The Disappearing Desktop - It's Real This Time
David Bovill
david at openpartnership.net
Sun Nov 13 13:26:39 EST 2005
On 13 Nov 2005, at 19:12, Mark Wieder wrote:
> My main problem with web and SOAP services is that they seem to appear
> and disappear every six months or so. The only web services I use
> anymore in my code are weather.com and the various language
> translation services, and even there I try to script alternatives for
> when they eventually go away.
True - but you are talking SOAP and the state of play over the
previous 5 years. As Dan has pointed out something is changing here -
the xHHTPRequest functionality built into all modern browsers is the
foundation for AJAX type services - RSS, ATOM and the rest in the
blog and syndication world, and of course Google whose entire line of
new product development is based on web services and AJAX in particular.
Frapr is just one example of this (based on Google Maps). Frapr could
just as easily be embedded in Rev precisely because it is based on a
stable Google web service.

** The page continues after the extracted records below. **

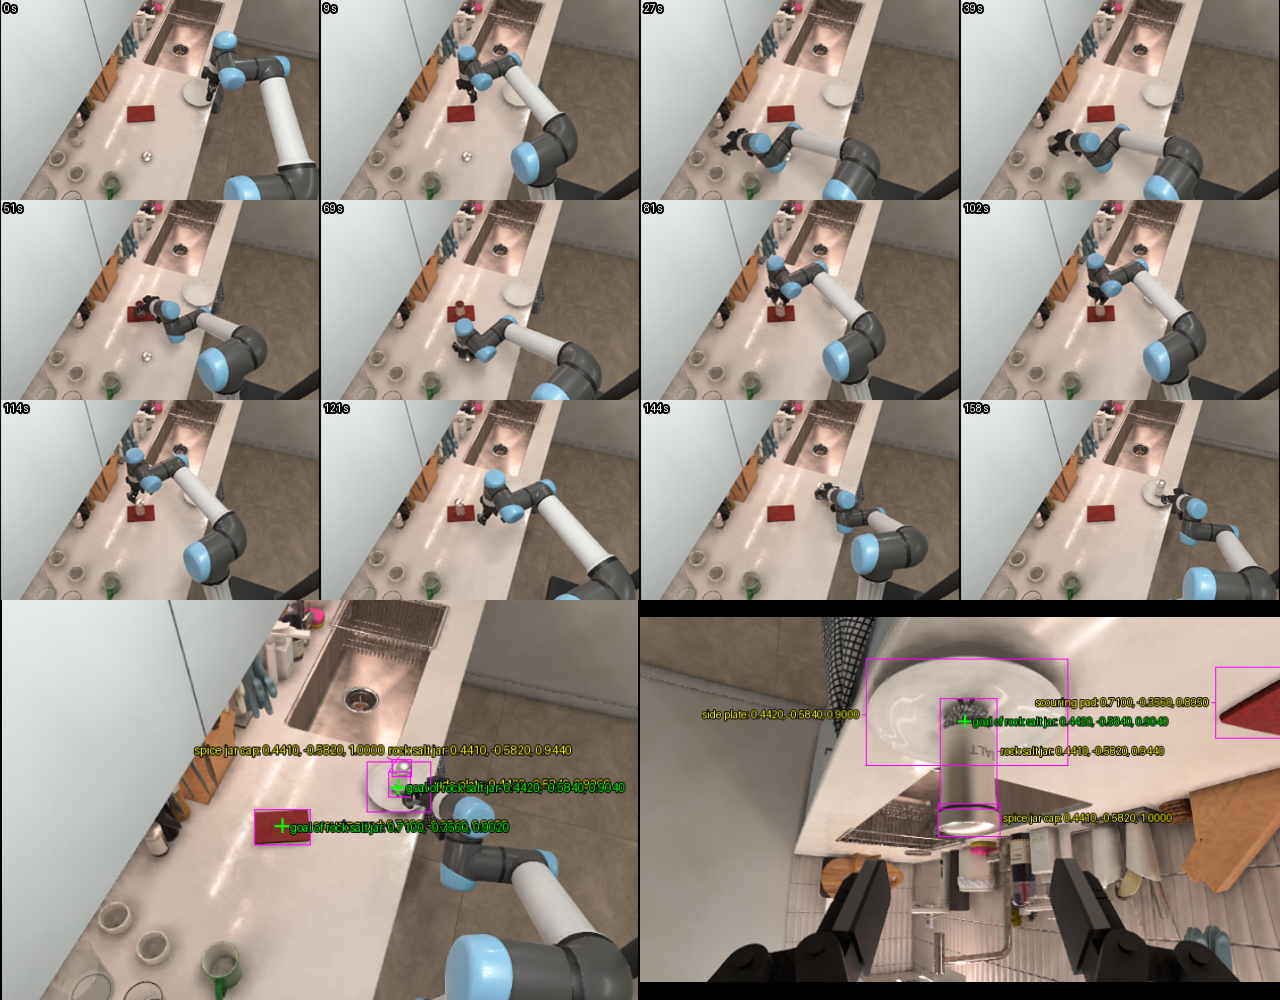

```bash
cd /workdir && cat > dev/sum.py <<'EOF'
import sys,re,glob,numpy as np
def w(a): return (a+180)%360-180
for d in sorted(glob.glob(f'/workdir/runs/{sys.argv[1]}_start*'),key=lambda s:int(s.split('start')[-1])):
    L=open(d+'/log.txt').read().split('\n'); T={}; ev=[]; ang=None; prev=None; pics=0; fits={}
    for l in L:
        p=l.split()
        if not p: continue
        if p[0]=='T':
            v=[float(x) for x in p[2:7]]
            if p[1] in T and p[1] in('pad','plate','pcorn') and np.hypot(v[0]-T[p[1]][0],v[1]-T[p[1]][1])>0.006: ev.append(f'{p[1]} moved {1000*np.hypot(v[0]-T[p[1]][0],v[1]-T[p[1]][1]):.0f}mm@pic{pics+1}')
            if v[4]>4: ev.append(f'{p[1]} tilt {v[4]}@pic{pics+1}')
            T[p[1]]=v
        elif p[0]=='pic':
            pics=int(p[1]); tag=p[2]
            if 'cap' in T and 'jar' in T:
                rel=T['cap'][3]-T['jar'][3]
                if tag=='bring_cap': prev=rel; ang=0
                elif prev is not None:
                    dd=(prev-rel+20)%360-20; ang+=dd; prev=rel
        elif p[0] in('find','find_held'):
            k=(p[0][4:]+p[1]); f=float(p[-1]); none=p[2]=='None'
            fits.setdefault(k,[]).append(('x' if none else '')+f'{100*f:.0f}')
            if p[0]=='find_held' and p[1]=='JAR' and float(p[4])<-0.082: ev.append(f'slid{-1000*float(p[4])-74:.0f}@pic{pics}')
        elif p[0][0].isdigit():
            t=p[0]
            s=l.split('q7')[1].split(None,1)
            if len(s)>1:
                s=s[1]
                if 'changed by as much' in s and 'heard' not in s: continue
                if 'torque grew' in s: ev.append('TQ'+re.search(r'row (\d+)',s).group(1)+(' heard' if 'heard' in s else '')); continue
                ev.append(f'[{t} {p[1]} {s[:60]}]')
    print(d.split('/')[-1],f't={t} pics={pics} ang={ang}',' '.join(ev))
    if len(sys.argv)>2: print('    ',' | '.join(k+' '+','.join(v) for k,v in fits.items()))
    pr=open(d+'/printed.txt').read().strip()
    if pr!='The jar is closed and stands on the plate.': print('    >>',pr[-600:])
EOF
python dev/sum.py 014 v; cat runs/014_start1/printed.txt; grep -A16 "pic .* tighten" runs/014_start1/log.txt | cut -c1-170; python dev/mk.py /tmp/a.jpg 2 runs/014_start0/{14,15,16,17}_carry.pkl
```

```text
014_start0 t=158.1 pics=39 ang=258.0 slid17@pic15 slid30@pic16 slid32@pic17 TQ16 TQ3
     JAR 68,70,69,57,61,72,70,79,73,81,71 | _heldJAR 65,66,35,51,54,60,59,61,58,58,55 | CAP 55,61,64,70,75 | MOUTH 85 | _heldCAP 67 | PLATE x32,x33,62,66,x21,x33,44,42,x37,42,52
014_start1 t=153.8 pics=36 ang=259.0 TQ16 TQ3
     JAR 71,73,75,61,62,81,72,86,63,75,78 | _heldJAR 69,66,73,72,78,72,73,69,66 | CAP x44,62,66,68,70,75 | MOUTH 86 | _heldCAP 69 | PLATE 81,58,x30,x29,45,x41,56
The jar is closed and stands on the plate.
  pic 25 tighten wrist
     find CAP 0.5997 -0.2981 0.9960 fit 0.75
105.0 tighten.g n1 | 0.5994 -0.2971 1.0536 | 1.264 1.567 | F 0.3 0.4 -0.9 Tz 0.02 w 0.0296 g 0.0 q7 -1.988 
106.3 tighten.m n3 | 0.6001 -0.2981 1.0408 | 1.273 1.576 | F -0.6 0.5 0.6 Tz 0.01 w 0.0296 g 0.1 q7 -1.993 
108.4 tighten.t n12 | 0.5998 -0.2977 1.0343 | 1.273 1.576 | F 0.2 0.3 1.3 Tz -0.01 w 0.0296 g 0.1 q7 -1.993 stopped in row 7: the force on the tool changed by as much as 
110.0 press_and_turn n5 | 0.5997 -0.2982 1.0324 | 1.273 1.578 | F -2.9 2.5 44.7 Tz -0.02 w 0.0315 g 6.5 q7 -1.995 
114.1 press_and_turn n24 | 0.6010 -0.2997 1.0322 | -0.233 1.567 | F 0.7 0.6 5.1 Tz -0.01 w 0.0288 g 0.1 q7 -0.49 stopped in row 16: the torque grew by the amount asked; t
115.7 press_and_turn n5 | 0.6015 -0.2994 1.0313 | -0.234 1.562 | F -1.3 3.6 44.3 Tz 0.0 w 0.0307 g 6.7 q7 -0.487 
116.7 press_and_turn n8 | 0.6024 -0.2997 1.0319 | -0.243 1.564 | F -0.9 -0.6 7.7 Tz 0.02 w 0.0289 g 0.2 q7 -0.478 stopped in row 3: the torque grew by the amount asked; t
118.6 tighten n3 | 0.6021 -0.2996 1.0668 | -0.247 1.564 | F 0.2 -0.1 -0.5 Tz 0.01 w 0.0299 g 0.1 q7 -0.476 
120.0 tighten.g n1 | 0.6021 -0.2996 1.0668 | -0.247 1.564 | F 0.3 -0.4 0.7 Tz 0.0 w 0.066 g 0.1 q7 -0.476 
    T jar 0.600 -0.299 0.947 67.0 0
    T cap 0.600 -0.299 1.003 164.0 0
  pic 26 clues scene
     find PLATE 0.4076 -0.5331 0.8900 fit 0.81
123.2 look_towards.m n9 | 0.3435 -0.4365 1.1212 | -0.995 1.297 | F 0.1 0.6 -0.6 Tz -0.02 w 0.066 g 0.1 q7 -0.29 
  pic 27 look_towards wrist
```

Expect to see a lot more stable web
services emerge and then for people to start charging (not the end
user) but the developers of customer facing services - take a look at
Google Payments and what they are doing with video.
DIY programming based in Revolution is the mainstay for people on
this list and the strong point of the RunRev IDE. However we all
loose if we don't take advantage of these coming changes and have
support for these services built into the Rev environment.
As a practical and relatively simple example - next month hope to
start working on a Flicr (for some reason all this stuff gets spelt
the same way :) browser in Rev.
Flicr has a simple REST based web service (think "get url" and
"post") - the majority of images are released under a Creative
Commons license to free to use (particularly for non-commercial use)
- there are now 52 million Creative Commons lisenced works out there
and the majority are photographs.
Anyone want to work on a Flicr image browser?